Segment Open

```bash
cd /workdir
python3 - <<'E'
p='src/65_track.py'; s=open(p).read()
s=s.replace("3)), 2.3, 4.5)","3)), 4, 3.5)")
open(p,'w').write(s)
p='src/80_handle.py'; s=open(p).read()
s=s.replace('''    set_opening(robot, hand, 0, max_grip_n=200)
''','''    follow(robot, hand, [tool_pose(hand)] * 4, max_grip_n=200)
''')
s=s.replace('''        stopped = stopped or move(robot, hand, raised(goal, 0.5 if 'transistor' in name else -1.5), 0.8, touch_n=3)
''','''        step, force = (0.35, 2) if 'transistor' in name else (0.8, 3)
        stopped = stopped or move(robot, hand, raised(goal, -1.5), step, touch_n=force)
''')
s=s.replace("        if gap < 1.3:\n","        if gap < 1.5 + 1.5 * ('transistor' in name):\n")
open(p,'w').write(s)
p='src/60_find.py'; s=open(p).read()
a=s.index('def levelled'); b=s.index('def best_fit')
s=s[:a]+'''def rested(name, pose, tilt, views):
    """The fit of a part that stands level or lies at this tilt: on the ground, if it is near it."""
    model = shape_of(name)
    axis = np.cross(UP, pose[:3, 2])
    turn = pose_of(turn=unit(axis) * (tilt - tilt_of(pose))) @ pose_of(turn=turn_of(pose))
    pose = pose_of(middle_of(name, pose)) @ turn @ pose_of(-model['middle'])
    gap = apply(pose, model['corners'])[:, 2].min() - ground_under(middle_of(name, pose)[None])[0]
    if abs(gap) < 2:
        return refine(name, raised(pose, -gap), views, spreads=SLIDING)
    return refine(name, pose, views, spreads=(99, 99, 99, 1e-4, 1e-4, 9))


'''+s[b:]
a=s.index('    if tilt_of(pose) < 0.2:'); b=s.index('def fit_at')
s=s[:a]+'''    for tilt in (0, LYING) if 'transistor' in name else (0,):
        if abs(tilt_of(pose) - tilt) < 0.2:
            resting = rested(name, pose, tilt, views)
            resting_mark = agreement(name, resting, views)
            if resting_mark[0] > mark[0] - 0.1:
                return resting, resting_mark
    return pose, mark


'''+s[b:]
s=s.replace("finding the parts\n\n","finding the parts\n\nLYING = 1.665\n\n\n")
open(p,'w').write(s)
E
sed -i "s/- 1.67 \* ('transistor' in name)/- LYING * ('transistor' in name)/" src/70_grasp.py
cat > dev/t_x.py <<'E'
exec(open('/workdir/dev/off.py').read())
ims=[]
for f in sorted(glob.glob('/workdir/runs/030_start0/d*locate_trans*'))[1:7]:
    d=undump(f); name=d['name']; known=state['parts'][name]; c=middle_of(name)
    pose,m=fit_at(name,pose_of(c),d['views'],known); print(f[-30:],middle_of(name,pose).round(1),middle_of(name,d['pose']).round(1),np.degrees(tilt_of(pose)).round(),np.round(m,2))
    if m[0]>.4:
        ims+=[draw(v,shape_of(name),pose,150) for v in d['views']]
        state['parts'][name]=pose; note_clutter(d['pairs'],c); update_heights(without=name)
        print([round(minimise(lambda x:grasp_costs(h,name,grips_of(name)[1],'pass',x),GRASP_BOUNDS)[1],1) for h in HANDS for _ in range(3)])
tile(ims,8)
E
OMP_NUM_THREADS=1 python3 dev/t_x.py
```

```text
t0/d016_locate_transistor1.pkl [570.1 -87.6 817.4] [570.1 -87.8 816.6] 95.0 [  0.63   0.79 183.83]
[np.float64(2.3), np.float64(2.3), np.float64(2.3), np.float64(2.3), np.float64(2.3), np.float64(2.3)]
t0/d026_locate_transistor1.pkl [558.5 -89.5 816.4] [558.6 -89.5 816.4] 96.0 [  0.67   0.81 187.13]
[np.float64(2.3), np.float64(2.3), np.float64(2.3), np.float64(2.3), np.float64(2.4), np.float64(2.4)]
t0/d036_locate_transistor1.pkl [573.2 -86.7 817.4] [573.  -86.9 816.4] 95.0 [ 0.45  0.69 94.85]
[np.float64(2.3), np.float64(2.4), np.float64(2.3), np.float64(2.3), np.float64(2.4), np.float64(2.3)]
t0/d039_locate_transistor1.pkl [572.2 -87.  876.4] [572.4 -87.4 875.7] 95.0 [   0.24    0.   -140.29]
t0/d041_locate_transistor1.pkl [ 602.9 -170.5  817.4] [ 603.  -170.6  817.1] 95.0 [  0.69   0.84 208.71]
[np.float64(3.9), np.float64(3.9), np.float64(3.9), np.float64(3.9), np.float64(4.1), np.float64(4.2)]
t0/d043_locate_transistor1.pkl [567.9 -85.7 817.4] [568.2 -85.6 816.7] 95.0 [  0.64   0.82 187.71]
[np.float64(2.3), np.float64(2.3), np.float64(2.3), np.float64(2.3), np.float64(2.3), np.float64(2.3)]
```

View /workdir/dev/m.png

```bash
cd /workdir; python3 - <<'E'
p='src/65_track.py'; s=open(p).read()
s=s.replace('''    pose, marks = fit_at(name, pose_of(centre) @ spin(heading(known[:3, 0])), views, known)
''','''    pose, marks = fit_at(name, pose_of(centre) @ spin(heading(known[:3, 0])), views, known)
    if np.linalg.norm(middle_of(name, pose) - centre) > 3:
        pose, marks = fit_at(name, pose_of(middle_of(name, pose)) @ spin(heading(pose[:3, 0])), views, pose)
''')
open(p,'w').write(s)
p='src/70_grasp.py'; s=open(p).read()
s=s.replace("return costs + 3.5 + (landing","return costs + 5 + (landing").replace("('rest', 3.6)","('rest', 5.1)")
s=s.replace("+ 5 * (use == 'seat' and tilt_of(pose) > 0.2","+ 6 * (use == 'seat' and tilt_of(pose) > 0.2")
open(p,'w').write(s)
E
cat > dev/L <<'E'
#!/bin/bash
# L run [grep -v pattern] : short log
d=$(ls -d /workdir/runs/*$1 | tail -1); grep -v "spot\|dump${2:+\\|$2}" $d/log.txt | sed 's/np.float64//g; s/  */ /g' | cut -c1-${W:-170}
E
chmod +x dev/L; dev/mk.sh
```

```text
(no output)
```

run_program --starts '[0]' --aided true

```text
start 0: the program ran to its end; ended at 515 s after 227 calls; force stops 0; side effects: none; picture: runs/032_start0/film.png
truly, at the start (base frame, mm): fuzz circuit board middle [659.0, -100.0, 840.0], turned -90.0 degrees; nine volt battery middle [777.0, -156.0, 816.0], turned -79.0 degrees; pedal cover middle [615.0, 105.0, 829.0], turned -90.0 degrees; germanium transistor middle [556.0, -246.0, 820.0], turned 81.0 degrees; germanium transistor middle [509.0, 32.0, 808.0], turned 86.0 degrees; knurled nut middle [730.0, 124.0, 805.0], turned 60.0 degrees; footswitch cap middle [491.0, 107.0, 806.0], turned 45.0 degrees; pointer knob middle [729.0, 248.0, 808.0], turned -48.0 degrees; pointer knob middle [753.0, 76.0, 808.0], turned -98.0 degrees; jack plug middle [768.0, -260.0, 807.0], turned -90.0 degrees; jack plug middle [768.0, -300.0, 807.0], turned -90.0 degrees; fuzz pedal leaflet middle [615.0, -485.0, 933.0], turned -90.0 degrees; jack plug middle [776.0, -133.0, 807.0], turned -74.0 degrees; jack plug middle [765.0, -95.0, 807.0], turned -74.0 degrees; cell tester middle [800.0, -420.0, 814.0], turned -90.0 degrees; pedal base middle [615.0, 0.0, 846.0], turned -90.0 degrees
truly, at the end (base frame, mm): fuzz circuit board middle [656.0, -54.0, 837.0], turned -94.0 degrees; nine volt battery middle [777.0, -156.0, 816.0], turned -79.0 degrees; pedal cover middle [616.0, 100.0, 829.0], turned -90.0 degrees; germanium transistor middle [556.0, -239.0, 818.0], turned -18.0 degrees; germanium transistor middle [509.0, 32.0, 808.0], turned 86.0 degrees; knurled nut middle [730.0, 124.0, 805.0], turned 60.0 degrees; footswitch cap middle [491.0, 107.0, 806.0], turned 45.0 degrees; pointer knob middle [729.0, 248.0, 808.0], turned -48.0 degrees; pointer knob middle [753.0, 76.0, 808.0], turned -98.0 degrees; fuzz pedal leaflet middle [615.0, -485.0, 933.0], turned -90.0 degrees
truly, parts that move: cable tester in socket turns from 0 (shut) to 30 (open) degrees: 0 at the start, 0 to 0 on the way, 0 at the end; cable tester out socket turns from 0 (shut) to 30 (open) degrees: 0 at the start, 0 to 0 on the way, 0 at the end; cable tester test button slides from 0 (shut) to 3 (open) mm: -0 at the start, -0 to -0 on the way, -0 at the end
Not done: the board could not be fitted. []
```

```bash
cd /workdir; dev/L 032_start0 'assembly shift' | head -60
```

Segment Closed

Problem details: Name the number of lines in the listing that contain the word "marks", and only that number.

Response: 3